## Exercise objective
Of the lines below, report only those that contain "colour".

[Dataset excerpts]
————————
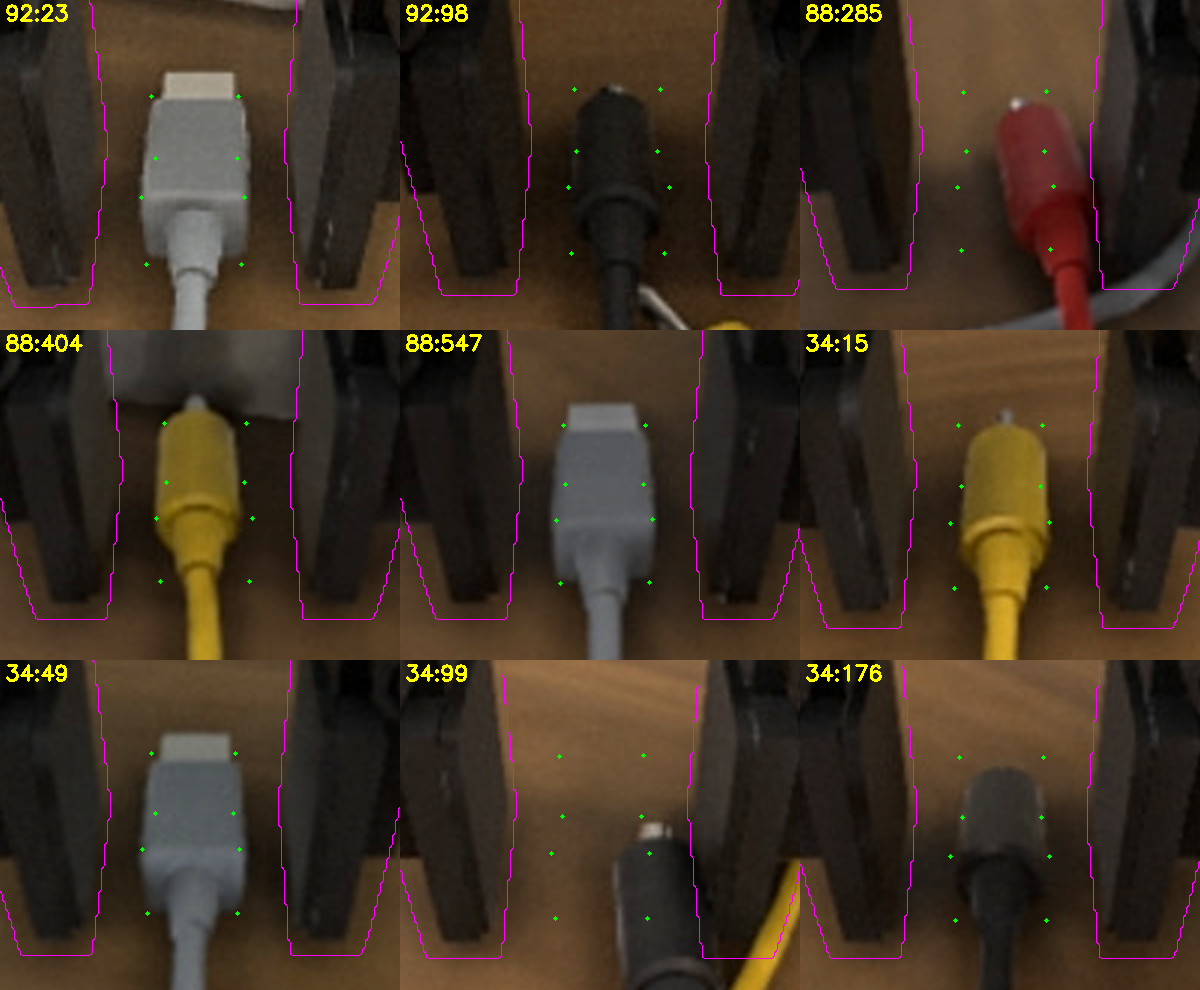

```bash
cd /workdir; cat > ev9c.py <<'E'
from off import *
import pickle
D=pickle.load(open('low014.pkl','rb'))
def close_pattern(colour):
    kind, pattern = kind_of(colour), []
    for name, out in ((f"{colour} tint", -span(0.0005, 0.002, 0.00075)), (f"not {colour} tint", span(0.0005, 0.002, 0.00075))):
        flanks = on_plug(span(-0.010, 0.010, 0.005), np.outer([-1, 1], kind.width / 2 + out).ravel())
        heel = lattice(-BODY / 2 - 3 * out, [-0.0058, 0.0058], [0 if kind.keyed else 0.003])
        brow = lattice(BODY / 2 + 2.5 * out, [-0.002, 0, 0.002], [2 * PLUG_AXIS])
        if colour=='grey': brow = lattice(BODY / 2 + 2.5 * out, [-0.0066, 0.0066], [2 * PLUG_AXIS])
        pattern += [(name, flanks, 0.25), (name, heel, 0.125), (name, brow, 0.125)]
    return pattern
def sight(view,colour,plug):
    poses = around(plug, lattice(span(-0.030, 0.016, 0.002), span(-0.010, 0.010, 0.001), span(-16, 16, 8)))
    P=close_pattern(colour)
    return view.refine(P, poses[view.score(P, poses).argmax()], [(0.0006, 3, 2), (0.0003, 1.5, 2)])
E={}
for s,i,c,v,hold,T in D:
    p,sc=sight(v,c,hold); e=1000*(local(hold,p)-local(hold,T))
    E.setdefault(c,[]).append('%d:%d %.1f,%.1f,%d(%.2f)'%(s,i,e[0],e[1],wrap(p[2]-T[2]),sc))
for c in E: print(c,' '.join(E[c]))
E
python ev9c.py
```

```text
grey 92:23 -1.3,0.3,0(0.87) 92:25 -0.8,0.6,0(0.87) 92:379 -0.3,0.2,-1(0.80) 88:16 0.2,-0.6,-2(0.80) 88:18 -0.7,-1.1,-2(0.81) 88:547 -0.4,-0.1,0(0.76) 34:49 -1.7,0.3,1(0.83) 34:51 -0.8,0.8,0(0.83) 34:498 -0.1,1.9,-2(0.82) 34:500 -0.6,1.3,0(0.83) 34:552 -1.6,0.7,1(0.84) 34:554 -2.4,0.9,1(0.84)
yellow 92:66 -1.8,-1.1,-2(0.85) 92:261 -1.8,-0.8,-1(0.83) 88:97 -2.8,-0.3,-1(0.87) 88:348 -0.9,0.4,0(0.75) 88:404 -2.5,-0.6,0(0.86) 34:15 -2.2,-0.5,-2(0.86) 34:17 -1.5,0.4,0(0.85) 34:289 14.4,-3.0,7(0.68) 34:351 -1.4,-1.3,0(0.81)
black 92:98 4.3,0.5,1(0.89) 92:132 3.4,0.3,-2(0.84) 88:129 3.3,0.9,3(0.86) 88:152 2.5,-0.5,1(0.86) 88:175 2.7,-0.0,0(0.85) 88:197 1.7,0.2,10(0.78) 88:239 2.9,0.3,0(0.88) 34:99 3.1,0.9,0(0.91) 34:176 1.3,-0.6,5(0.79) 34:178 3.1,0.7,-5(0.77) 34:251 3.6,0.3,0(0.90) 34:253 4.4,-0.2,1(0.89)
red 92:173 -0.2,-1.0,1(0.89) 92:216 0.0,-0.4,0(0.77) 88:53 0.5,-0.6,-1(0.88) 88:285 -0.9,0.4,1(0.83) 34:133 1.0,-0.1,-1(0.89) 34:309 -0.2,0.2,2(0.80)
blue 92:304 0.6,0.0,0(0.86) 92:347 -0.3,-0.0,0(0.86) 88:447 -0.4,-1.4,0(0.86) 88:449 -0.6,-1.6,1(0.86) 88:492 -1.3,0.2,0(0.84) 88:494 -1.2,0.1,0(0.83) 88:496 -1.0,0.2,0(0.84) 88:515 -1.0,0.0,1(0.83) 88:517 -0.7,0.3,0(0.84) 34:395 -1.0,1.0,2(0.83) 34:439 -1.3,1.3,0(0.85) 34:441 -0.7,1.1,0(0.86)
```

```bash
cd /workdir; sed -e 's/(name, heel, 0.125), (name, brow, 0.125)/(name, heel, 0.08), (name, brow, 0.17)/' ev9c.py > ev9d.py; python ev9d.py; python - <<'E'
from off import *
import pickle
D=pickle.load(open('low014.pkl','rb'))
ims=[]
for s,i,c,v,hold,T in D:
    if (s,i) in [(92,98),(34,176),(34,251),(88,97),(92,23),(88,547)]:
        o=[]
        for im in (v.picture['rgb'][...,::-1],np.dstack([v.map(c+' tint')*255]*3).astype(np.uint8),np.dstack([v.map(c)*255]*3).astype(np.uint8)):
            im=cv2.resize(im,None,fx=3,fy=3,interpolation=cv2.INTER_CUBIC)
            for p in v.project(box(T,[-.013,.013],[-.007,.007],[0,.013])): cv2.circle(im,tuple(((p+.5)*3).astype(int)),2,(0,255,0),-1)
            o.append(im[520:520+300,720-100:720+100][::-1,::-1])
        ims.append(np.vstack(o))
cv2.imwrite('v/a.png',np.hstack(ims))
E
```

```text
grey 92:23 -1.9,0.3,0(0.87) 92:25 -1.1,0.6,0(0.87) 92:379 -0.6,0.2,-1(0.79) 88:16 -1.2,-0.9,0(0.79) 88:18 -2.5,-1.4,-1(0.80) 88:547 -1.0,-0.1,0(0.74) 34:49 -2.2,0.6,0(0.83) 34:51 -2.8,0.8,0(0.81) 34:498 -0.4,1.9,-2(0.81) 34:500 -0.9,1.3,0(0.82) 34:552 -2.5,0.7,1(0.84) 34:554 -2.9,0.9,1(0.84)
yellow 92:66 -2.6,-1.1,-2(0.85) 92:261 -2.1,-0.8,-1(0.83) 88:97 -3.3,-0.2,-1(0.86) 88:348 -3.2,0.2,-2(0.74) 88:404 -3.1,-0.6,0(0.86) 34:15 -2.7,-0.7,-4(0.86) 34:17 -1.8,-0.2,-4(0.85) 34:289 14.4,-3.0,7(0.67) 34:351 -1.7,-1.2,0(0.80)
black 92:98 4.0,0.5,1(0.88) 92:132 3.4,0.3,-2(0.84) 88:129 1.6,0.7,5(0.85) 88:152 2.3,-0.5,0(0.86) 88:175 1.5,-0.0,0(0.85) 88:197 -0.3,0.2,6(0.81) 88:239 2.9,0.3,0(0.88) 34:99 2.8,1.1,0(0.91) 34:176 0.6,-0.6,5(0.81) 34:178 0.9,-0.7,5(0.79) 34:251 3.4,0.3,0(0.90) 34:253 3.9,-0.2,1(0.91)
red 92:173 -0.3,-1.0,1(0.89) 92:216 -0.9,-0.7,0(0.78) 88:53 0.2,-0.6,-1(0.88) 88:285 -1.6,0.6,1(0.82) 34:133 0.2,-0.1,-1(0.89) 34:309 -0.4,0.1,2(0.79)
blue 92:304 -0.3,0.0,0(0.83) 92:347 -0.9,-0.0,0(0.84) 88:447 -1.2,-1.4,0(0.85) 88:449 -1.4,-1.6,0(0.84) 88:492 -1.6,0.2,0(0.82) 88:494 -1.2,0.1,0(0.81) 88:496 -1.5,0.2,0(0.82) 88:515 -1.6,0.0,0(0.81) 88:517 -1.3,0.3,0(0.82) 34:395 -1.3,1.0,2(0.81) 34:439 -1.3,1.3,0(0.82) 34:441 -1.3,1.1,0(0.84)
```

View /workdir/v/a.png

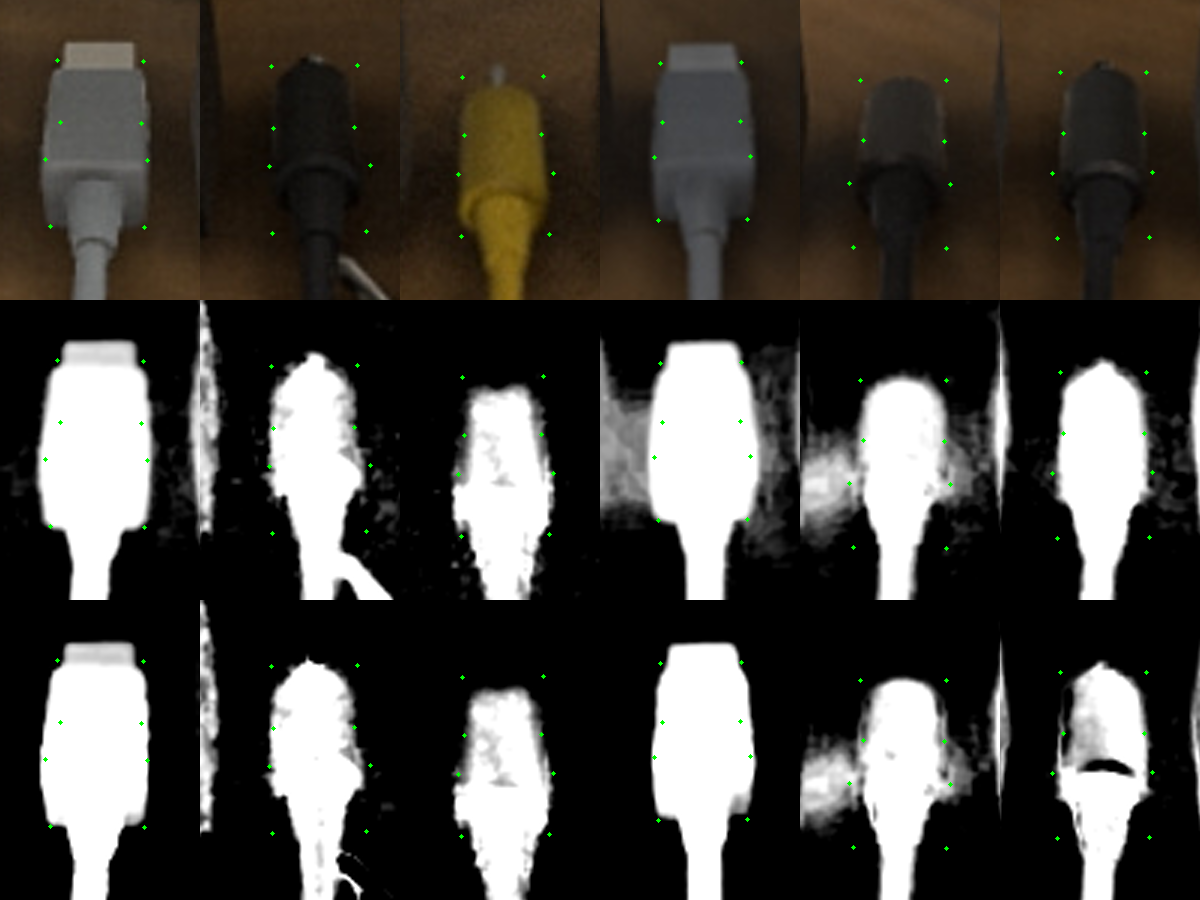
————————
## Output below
def close_pattern(colour):
    kind, pattern = kind_of(colour), []
    for name, out in ((f"{colour} tint", -span(0.0005, 0.002, 0.00075)), (f"not {colour} tint", span(0.0005, 0.002, 0.00075))):
        if colour=='grey': brow = lattice(BODY / 2 + 2.5 * out, [-0.0066, 0.0066], [2 * PLUG_AXIS])
def sight(view,colour,plug):
    P=close_pattern(colour)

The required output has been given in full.